John Wesley spent much of his time in London during 1738 helping to form a religious society that became known as the Fetter Lane Society. Religious societies were organizations of like-minded Christians who sought to encourage one another toward spiritual health and maturity. They met once a week for prayer and mutual accountability.

By the fall of 1739, there were growing divisions in the Fetter Lane Society over various points of faith and practice. In November, Wesley had preached outdoors to seven or eight thousand people at the former site of a cannon foundry that was dilapidated and in disrepair. The building was purchased and renovated and would become the home of Methodism in London for the next thirty-eight years. A new society was founded at the renovated building, now known as the Foundry.

At the Foundry in the 1740s, the Methodist works of mercy saw new expressions. Wesley started a fund to make small loans, akin to today’s microlending, and the fund made loans to 250 people in the first year. On Fridays, the poor who were sick came to be treated and were provided basic medical care. In 1747, Wesley published a book on “easy and natural” methods for “curing most diseases.” Wesley and the Methodists at the Foundry leased two houses for poor and elderly widows and their children. And they started a school for children who roamed the streets.

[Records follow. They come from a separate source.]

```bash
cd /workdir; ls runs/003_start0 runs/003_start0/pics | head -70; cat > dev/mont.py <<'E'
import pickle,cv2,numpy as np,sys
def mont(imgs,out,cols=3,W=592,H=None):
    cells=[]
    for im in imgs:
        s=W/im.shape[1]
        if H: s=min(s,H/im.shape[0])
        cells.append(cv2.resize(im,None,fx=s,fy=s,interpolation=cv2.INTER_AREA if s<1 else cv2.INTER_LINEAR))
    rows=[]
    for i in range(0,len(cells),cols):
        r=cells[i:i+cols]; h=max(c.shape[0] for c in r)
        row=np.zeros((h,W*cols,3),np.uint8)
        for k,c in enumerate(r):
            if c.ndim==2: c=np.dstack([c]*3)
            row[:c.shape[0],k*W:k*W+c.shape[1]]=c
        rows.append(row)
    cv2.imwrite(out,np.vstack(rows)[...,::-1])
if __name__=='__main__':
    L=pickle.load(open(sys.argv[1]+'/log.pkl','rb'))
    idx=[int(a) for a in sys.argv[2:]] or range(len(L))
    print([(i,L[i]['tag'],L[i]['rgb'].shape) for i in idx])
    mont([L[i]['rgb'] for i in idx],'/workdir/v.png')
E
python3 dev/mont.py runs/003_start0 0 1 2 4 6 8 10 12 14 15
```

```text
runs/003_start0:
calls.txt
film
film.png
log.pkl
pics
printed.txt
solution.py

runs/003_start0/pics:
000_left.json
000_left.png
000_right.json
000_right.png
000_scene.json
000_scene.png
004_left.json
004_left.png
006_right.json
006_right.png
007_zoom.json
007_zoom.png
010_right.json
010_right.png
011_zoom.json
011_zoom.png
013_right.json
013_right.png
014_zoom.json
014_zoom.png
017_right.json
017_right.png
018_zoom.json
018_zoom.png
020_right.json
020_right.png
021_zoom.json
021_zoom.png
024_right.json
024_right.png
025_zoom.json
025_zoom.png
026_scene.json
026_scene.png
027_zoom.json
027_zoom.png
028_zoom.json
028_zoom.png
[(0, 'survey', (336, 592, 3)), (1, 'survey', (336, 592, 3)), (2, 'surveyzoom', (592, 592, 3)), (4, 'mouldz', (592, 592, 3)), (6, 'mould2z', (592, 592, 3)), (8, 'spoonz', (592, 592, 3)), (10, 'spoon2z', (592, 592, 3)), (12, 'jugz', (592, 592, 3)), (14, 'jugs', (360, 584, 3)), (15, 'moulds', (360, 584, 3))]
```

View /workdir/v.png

For Wesley, evangelism and ministries to the poor were inextricably linked; you could not have one without the other. It was this linkage that I found so exciting when I first visited a United Methodist church during my freshman year in college. I was eighteen years old and had been a part of a wonderful church that sought to help me grow in my love for God. I had been taught to read and memorize Scripture. I had attended worship on Sunday morning, Sunday night, and Wednesday night. I had taken part in outreach and mission, which for us was to tell others about Jesus. I had learned to care for others in the church. But I had heard little about serving those in need outside our church or embodying the presence of Christ in the community to meet the needs of others.

In the United Methodist church I visited, by contrast, members were busily engaged in serving the poor, repairing houses for the elderly, and visiting prisons. They hosted food pantries, medical missions, and support groups for people who had never been to the church but nonetheless needed support. I found their efforts inspiring and compelling.

Jesus spoke a lot about the kingdom of God. In one sense that kingdom is all of creation, and God is the “King of the Universe,” a phrase my Jewish friends use to address God. But human existence has been marked by rebellions against God. So when Jesus speaks about the kingdom of God, he is usually articulating a vision not of what life is but of what it should be. Through new birth and the sanctifying work of the Spirit, we seek to reflect that kingdom in our lives.

Unfortunately, in the twentieth century there was a tendency to separate the two sides of the gospel. “Liberal” churches focused on doing amazing work to serve others but often forgot evangelism. Wesley believed that the poor needed not just food and clothing but assurance that God loved them and that God’s grace could pardon their sins and make them new.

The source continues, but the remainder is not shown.